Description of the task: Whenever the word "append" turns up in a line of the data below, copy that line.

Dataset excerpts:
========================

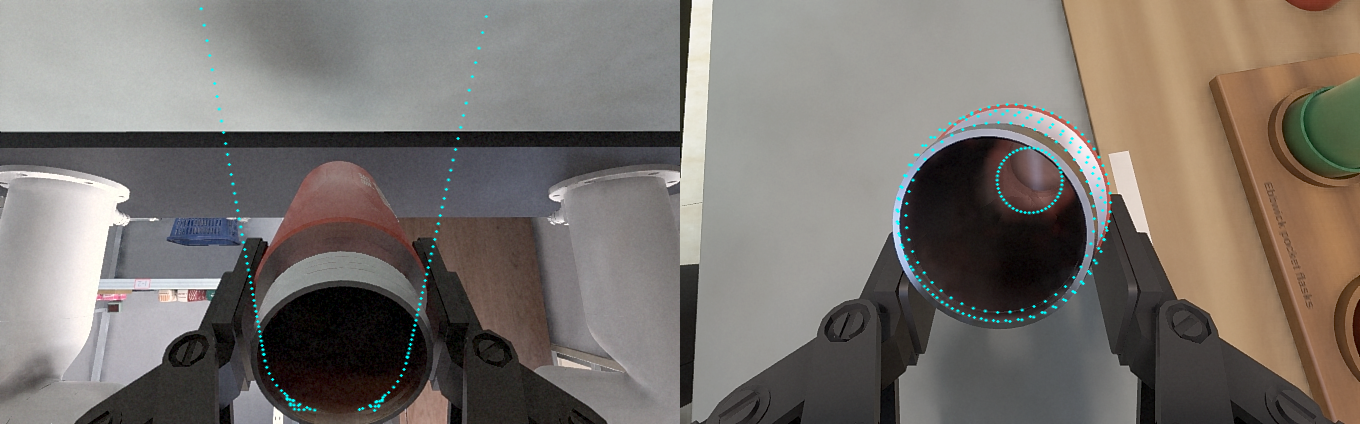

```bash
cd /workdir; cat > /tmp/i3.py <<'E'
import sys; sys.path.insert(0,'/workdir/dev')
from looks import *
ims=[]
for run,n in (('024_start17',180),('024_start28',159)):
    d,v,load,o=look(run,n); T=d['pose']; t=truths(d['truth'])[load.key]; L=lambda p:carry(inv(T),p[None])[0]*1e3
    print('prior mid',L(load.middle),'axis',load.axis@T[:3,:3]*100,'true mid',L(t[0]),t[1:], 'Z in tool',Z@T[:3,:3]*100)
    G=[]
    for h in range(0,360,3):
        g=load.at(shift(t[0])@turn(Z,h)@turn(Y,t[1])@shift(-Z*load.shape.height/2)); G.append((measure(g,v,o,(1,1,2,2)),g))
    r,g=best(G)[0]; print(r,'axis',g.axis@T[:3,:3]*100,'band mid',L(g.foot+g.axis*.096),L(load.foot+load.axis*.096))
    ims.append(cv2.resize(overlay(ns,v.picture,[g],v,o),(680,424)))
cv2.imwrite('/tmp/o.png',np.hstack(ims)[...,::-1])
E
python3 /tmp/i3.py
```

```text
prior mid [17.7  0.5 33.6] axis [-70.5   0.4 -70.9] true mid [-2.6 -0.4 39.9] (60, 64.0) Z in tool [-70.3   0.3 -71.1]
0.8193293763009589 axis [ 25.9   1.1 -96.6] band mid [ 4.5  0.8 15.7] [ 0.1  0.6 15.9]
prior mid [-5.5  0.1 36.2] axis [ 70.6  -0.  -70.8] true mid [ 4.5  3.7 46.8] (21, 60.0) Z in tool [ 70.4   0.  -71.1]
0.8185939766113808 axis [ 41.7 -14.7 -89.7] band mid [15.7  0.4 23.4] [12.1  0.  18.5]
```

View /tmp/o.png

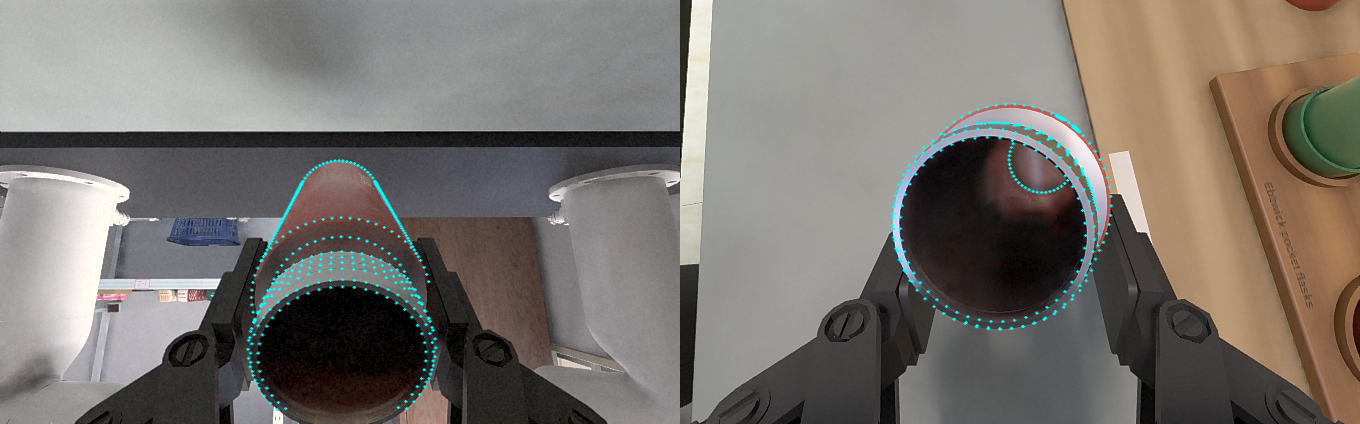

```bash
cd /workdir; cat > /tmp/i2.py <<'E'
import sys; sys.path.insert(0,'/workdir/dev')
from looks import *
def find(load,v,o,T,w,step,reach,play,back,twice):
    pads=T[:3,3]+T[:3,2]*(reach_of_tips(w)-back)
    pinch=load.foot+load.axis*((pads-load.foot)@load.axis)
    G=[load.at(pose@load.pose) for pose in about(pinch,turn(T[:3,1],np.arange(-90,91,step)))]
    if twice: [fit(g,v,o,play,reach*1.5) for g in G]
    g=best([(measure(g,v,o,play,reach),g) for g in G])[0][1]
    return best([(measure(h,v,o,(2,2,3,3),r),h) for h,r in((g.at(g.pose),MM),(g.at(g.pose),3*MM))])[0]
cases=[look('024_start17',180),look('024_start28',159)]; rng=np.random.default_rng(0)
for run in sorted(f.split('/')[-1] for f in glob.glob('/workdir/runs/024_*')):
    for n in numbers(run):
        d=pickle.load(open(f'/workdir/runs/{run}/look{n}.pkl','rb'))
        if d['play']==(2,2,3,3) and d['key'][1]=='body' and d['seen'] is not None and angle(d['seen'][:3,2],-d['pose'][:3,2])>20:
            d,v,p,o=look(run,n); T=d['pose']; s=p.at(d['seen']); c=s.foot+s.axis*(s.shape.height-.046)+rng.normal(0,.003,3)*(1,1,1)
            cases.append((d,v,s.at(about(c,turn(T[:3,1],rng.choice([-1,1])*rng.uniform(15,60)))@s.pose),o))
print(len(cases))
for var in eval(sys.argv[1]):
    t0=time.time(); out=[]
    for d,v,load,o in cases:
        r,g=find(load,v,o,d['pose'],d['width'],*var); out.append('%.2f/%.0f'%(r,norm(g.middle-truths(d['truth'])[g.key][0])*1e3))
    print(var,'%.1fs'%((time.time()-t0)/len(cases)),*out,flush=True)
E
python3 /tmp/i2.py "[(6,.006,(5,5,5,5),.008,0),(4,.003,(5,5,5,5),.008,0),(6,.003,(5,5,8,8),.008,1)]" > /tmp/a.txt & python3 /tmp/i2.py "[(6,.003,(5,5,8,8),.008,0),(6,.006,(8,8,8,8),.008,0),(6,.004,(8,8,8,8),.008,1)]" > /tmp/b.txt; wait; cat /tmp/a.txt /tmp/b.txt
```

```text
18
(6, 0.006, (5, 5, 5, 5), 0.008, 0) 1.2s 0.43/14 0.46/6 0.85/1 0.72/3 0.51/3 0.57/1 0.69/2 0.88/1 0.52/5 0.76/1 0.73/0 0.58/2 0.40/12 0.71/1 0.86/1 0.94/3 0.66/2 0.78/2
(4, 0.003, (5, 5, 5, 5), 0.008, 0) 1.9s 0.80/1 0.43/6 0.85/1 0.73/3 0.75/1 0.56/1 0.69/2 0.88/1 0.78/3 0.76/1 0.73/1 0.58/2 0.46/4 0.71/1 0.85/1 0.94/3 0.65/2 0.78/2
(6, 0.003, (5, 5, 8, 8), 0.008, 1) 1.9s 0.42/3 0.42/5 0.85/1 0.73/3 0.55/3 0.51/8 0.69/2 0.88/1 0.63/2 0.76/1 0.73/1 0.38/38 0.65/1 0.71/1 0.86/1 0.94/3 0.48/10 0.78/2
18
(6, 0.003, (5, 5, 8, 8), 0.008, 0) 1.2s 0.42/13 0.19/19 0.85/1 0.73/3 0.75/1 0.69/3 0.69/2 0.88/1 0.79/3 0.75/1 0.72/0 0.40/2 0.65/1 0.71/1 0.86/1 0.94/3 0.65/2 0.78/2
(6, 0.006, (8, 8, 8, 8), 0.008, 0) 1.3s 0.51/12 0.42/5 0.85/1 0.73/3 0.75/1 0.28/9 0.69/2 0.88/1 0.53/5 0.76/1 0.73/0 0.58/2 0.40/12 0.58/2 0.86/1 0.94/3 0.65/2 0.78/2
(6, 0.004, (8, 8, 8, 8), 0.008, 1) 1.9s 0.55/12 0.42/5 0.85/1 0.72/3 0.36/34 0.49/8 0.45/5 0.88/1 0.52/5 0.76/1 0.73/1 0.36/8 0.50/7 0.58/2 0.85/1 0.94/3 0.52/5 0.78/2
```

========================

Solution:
        g=load.at(shift(t[0])@turn(Z,h)@turn(Y,t[1])@shift(-Z*load.shape.height/2)); G.append((measure(g,v,o,(1,1,2,2)),g))
    ims.append(cv2.resize(overlay(ns,v.picture,[g],v,o),(680,424)))
            cases.append((d,v,s.at(about(c,turn(T[:3,1],rng.choice([-1,1])*rng.uniform(15,60)))@s.pose),o))
        r,g=find(load,v,o,d['pose'],d['width'],*var); out.append('%.2f/%.0f'%(r,norm(g.middle-truths(d['truth'])[g.key][0])*1e3))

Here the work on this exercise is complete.